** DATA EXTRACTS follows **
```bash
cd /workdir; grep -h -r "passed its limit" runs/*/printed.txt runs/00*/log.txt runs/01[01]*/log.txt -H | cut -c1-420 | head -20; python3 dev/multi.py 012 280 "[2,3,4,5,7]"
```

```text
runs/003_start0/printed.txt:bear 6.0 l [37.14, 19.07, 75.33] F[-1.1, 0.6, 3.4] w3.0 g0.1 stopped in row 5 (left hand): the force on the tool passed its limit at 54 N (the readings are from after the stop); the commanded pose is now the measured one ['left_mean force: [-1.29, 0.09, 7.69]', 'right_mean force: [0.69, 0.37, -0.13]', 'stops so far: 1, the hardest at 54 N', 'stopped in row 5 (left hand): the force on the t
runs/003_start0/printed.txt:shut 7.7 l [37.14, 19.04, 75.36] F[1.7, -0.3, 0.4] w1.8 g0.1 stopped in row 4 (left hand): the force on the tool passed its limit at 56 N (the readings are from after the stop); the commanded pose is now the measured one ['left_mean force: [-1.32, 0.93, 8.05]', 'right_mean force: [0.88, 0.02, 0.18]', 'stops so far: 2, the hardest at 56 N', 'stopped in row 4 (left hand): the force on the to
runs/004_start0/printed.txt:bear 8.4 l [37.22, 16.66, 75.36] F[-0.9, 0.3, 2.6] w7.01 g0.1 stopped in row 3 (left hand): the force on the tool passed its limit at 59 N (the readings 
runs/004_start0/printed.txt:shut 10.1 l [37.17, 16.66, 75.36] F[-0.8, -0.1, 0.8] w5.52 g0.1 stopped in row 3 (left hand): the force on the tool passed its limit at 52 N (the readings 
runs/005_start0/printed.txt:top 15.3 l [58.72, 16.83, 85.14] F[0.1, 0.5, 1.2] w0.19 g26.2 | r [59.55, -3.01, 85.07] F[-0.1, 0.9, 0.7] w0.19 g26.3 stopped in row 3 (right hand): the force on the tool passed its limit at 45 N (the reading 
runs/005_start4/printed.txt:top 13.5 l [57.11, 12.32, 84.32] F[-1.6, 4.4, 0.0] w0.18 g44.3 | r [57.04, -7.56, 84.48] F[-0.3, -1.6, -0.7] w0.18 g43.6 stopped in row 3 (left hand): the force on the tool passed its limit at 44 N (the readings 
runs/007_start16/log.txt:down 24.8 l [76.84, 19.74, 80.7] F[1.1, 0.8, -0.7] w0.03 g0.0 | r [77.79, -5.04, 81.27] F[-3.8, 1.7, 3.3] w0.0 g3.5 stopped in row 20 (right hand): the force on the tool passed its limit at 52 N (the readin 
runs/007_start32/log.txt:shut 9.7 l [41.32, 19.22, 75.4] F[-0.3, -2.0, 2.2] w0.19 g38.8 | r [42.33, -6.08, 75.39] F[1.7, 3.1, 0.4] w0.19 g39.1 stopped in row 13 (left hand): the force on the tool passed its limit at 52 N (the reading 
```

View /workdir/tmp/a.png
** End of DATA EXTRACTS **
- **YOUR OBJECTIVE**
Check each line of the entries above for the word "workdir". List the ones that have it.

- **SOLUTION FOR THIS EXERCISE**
cd /workdir; grep -h -r "passed its limit" runs/*/printed.txt runs/00*/log.txt runs/01[01]*/log.txt -H | cut -c1-420 | head -20; python3 dev/multi.py 012 280 "[2,3,4,5,7]"
View /workdir/tmp/a.png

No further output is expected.